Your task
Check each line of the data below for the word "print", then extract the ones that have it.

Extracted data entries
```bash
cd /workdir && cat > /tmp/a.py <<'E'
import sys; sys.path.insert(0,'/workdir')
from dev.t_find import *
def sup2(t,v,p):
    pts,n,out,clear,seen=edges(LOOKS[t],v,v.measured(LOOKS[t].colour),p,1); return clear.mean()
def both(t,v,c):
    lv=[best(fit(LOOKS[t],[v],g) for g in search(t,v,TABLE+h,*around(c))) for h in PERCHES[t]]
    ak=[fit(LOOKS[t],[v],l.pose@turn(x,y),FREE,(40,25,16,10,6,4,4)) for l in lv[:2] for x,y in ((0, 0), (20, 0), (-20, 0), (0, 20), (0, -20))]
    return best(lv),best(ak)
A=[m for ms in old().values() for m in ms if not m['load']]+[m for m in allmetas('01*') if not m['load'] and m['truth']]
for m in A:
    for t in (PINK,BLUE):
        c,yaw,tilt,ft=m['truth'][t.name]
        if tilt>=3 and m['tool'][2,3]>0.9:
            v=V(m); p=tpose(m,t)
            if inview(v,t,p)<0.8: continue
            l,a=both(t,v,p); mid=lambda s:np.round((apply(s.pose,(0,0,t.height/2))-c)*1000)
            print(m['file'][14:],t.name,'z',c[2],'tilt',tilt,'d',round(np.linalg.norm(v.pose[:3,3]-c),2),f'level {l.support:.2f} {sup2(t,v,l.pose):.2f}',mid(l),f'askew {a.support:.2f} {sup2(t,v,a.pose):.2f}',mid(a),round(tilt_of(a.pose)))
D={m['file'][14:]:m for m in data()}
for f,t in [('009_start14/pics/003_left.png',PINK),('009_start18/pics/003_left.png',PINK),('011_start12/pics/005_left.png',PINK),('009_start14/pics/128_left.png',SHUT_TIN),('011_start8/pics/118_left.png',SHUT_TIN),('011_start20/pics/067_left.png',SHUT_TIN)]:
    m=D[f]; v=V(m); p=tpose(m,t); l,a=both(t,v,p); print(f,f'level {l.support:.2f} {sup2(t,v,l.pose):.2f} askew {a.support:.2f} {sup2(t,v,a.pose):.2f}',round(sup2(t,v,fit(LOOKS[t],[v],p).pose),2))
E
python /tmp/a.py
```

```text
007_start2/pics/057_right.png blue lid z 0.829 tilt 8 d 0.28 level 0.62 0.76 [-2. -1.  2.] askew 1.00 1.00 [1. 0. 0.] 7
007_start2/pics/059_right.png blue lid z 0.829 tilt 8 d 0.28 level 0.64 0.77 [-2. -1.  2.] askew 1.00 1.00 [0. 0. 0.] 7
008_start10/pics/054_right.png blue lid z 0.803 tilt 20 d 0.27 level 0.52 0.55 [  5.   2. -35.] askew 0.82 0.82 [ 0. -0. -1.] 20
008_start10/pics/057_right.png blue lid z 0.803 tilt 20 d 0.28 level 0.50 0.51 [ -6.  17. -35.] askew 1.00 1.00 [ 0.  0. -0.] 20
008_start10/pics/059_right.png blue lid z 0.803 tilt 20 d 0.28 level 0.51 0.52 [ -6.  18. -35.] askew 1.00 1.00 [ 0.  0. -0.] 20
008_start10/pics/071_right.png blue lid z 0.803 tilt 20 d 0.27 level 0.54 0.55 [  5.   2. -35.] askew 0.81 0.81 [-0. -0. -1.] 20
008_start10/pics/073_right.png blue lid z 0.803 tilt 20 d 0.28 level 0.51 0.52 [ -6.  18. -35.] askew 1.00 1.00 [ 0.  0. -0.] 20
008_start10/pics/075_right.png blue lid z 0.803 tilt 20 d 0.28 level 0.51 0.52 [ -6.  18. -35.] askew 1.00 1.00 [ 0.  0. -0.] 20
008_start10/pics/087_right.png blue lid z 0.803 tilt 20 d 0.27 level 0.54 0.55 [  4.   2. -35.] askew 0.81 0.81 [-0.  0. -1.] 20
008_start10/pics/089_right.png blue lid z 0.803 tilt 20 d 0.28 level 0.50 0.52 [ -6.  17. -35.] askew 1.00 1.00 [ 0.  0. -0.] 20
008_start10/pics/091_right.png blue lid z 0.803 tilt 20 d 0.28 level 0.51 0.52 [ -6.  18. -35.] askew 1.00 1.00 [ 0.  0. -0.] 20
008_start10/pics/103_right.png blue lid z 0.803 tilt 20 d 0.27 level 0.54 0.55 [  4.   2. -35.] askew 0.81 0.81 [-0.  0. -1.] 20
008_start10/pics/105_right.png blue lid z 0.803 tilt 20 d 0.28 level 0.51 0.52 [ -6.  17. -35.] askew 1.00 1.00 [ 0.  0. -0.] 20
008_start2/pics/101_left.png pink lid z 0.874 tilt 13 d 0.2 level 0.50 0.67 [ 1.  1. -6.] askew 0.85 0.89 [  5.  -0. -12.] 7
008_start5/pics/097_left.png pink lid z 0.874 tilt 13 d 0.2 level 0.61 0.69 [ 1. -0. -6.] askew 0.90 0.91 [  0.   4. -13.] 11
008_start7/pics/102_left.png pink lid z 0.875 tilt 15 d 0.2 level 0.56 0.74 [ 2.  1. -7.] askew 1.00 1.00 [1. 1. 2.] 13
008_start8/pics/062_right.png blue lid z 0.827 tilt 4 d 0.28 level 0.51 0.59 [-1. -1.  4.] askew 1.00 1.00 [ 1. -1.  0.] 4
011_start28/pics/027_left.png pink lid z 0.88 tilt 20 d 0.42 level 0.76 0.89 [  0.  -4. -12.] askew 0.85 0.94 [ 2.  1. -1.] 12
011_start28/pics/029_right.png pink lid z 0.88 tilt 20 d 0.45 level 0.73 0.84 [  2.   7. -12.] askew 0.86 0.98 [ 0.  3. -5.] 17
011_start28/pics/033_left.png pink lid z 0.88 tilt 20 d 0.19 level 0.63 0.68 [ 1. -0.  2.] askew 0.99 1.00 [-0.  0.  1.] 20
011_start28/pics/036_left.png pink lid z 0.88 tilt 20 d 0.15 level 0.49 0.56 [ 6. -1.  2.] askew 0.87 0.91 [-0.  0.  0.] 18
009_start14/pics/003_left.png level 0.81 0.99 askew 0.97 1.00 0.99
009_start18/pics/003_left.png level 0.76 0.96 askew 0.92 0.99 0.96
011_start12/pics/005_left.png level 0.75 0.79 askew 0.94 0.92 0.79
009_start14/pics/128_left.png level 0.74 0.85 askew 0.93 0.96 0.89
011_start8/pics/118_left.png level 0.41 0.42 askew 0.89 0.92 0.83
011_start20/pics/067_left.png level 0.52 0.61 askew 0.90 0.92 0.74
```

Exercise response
            print(m['file'][14:],t.name,'z',c[2],'tilt',tilt,'d',round(np.linalg.norm(v.pose[:3,3]-c),2),f'level {l.support:.2f} {sup2(t,v,l.pose):.2f}',mid(l),f'askew {a.support:.2f} {sup2(t,v,a.pose):.2f}',mid(a),round(tilt_of(a.pose)))
    m=D[f]; v=V(m); p=tpose(m,t); l,a=both(t,v,p); print(f,f'level {l.support:.2f} {sup2(t,v,l.pose):.2f} askew {a.support:.2f} {sup2(t,v,a.pose):.2f}',round(sup2(t,v,fit(LOOKS[t],[v],p).pose),2))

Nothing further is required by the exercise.